The United Nations, with a General Assembly to articulate unimportant countries' wishes, and a Security Council, with a Washington veto, to guarantee nothing was done without its approval, was established. The General Agreement on Tariffs and Trade (later the World Trade Organization) was set up to achieve by design, thanks to the loans that the new Washington-based Interanational Monetary Fund could provide to promote free trade, tariff reductions like the British had established a century before. And given America's overwhelming economic strength, its dollar, not gold, became the international standard of value. Finally, America's military organization around the world, thanks to bilateral and multilateral treaties inspired to contain communism, would give it a thrust almost wherever it wanted without anyone else being able to do much about it.
Within this institutional framework, America wasted little of its resources in establishing a hegemony like the world had never seen. Economically, Washington, bolstered by the Marshall Plan, was able to make its financial resources work most efficiently in establishing new markets in the developed world, and sources of raw materials in the underdeveloped one without the wasteful competition that Britain's efforts had suffered from. Soon even defeated Germany and Japan became the leading purchasers of American exports. As America's trade surplus steadily rose, it was able to decrease its foreign aid as a percentage of GDP to the lowest in the world. And foreigners increasingly immigrated to the States to keep down the costs of products produced - Wal-Mart becoming the model of how to succeed.
When America could not induce allies, potential friends, and apparent enemies to follow its leads, it resorted to a variety of covert operations to achieve its goals by stealth, surprise, and snooping, thanks to the aggressive egos of its leadership. Washington's assassinations, coups, interventions,
perversion of elections, corruption of intelligent political dialogue, encourging terrorism and the use of prohibited weapons are legion, as William Blunt has duly recorded in Rogue State, and there must be more that still remains unknown to the public. While the CIA and other intelligence agencies were carrying out their black operations, the National Security Agency was increasingly developing the capacity to identify almost every possible threat.
When the Soviet Union went into its death throes, and scholars like Paul Kennedy started recognizing the increasingly imperial character of America, too many of them were still inclined to play down its significance and permanence.

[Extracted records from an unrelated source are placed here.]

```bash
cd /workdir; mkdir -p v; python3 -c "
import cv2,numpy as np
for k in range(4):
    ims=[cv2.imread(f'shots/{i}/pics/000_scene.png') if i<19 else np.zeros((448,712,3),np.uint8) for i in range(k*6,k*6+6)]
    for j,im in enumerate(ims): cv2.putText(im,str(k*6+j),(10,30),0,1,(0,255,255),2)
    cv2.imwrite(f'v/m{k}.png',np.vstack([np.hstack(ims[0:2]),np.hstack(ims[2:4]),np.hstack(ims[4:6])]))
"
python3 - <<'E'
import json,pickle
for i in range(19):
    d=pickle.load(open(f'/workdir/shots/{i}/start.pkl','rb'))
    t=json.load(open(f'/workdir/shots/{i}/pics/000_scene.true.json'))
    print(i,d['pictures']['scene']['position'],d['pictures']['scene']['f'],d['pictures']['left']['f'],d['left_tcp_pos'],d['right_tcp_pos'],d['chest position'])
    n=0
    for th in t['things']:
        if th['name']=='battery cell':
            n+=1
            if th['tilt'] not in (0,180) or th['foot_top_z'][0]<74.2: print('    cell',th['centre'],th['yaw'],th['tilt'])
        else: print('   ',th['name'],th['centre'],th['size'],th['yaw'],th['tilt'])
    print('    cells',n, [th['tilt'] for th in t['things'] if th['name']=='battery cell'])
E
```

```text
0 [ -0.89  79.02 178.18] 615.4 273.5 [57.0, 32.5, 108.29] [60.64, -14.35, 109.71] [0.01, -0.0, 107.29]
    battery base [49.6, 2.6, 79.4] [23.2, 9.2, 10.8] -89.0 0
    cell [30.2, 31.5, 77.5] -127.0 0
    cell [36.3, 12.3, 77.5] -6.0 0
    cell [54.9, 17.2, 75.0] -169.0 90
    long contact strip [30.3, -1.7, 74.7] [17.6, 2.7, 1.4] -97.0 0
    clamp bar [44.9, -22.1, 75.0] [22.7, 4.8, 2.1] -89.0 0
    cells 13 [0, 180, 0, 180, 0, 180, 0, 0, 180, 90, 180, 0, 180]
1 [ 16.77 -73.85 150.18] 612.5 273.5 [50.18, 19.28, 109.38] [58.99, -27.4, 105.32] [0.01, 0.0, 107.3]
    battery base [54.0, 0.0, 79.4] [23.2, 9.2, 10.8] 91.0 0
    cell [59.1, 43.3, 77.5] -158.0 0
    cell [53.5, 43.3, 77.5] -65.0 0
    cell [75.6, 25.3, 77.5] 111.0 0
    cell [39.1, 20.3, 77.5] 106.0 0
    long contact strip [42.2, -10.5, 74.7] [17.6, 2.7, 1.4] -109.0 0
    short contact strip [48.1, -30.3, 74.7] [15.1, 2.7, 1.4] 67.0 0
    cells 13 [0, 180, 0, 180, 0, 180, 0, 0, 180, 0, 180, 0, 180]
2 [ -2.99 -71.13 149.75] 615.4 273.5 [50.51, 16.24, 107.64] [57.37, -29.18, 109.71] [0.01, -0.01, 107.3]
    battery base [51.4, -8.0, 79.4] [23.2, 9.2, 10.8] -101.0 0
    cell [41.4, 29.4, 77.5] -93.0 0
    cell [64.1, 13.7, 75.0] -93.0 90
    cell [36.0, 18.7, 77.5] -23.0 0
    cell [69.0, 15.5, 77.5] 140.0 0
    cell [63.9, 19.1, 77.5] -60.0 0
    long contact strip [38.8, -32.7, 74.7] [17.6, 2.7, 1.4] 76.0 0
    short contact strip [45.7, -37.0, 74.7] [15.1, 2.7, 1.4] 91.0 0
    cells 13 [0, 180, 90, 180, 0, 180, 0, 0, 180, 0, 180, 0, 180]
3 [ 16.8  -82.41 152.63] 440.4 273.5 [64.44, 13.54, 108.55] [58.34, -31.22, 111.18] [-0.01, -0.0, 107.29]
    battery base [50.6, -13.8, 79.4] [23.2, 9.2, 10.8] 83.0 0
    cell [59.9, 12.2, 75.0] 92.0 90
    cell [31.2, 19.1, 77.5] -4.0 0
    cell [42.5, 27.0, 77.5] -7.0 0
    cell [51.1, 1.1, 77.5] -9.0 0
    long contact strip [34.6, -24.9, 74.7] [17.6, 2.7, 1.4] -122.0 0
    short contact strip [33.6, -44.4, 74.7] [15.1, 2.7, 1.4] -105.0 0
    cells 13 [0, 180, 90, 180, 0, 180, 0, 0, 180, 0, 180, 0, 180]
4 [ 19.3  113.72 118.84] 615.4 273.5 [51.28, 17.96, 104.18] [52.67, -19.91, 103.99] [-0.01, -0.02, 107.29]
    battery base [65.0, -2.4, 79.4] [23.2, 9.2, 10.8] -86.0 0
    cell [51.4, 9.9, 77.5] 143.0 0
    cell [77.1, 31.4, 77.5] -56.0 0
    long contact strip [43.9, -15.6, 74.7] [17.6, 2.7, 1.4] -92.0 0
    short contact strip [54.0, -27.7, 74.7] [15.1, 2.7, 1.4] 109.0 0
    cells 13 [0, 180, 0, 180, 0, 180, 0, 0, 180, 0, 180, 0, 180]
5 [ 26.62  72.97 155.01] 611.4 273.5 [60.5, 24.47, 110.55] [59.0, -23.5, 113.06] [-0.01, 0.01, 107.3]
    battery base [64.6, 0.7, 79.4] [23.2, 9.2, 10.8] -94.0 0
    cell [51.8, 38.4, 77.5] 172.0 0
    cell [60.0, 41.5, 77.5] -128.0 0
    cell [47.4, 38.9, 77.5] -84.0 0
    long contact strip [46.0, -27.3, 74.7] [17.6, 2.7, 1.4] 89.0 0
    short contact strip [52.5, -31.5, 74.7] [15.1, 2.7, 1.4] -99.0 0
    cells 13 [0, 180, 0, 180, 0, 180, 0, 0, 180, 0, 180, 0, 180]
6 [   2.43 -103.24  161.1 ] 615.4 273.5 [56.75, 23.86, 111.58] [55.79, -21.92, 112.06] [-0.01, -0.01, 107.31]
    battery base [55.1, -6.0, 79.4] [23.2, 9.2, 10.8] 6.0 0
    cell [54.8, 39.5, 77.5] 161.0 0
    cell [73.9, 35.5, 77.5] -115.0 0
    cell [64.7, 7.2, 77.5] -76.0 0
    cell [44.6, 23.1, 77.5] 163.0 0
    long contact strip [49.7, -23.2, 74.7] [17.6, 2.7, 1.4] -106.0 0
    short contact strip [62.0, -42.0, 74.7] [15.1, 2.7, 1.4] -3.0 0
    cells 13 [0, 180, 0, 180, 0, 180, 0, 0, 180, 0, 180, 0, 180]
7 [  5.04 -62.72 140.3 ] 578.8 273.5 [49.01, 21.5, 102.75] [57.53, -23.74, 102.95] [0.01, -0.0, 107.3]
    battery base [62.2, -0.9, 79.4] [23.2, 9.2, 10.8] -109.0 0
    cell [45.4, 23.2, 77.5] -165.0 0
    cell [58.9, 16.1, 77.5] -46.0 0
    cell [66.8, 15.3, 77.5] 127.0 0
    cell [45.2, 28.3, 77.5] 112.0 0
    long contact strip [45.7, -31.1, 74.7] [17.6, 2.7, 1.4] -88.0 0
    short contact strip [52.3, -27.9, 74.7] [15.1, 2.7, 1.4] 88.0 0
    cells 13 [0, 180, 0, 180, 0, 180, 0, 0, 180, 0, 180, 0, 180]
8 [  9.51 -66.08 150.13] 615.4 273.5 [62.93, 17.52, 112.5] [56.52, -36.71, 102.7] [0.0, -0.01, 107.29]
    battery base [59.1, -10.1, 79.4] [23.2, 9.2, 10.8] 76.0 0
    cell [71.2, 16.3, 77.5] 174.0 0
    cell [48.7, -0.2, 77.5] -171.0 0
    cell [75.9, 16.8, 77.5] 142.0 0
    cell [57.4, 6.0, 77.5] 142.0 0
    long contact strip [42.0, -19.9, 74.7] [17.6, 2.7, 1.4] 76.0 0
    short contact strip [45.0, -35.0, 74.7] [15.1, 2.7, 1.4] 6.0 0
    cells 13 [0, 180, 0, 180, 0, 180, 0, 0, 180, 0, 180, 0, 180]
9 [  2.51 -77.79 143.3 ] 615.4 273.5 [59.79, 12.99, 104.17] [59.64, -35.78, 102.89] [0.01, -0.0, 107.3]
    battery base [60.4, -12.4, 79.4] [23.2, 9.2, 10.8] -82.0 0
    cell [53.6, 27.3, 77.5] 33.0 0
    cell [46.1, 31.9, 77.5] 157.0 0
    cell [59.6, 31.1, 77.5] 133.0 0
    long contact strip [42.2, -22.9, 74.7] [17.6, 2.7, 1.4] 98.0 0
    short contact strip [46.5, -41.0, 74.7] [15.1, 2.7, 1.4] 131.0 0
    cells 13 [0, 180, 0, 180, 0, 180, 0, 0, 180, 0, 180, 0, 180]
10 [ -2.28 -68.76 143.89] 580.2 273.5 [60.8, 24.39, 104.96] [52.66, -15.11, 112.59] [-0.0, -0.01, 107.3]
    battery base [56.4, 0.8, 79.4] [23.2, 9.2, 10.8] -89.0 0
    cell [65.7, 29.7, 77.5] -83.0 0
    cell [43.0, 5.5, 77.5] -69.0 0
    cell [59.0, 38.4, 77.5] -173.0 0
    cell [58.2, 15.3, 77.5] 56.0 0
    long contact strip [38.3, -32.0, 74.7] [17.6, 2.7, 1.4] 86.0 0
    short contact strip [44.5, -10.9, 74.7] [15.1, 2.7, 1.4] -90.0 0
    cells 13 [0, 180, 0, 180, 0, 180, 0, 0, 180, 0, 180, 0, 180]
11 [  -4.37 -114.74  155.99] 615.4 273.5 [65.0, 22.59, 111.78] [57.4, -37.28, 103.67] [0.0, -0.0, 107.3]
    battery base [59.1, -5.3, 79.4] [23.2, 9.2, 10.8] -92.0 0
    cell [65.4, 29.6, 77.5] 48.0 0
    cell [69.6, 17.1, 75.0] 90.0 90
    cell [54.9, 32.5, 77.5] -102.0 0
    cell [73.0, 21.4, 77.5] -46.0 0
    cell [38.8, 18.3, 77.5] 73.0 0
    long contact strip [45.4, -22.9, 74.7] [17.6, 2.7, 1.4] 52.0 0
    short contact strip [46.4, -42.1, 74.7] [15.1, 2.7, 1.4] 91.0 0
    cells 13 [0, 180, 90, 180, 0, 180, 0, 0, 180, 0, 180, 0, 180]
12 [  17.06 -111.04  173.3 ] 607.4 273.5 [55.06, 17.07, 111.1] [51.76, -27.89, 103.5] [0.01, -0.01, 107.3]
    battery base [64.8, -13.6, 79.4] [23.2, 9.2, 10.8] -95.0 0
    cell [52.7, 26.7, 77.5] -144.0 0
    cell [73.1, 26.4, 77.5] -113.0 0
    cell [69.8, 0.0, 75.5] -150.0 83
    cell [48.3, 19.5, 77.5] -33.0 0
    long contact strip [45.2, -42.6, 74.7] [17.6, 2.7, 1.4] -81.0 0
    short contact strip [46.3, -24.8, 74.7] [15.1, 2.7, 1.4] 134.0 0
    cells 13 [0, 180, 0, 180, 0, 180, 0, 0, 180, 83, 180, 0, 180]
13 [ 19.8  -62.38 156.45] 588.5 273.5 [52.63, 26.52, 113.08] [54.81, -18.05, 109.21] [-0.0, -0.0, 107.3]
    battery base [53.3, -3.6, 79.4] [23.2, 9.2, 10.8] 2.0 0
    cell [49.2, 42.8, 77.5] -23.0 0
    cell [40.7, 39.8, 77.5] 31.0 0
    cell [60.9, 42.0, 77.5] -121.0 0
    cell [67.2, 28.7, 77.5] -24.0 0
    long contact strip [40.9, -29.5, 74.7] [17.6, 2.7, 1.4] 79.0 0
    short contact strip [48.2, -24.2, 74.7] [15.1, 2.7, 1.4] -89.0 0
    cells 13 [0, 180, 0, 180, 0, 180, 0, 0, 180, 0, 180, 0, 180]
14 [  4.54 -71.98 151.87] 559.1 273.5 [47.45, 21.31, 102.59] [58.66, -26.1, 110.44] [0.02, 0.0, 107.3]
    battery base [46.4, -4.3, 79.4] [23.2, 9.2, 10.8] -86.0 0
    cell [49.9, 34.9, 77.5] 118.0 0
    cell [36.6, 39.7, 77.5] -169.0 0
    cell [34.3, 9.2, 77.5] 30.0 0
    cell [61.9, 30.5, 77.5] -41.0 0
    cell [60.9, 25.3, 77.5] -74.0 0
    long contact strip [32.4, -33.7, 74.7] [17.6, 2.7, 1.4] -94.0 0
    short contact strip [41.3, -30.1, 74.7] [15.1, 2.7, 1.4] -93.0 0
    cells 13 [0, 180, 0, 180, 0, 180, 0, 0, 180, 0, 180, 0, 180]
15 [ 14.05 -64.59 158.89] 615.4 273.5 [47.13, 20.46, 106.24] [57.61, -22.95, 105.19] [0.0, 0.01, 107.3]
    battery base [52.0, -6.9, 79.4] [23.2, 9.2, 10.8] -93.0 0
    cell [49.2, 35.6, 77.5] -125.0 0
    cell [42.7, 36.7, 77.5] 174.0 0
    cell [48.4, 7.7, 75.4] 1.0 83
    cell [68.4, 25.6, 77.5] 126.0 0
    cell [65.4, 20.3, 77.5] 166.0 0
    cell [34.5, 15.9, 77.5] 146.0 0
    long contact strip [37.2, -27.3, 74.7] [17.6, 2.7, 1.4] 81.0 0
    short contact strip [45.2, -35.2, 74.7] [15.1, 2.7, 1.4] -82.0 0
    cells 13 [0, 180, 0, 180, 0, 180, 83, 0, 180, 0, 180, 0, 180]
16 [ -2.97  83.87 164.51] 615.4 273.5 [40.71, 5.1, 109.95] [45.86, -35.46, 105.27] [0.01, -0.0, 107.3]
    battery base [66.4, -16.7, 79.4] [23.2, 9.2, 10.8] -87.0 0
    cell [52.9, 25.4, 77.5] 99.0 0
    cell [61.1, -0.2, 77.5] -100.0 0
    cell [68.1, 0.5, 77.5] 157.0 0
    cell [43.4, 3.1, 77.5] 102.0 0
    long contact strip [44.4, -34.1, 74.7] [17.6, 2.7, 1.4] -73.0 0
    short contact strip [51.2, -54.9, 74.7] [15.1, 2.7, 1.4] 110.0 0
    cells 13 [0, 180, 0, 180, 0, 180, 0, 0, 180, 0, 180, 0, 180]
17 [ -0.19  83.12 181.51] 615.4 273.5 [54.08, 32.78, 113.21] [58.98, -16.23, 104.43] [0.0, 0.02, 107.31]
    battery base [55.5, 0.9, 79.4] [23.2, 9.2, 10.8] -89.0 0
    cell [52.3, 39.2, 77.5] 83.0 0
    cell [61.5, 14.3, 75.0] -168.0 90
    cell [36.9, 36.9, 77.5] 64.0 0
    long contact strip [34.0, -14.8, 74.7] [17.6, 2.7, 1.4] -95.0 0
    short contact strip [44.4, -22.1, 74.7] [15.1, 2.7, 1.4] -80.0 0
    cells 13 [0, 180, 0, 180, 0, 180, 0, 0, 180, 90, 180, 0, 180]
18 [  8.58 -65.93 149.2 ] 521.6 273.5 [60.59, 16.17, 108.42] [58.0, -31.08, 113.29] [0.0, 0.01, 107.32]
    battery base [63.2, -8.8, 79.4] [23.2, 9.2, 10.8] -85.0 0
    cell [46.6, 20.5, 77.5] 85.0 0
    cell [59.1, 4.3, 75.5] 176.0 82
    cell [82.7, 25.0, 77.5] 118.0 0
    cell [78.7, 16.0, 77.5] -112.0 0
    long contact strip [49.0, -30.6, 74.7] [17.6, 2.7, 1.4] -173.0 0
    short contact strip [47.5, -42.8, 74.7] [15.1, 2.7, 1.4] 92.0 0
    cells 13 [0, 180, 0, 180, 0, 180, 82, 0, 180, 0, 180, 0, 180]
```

When Washington became a borrower of other people's money in the 1980s to pay for its expansion, many saw it as the beginning of the end of the American colossus, Kennedy seeing it go the same way as other over-stretched empires. They overlook, though, its global character - what guarantees that the dollar, capital flows, labor movement, oil production, and the like maintains some kind of stability. While others may complain about Washington's unilateralism when it bombs some recalcitrant country, or ousts some tryant, other countries, as we are seeing in Iraq, are obliged to join in, no matter how long it takes, and how obnoxious the work. Washington has taken all the philanthropy out of its imperialism.
In sum, the American empire is not going away any time soon.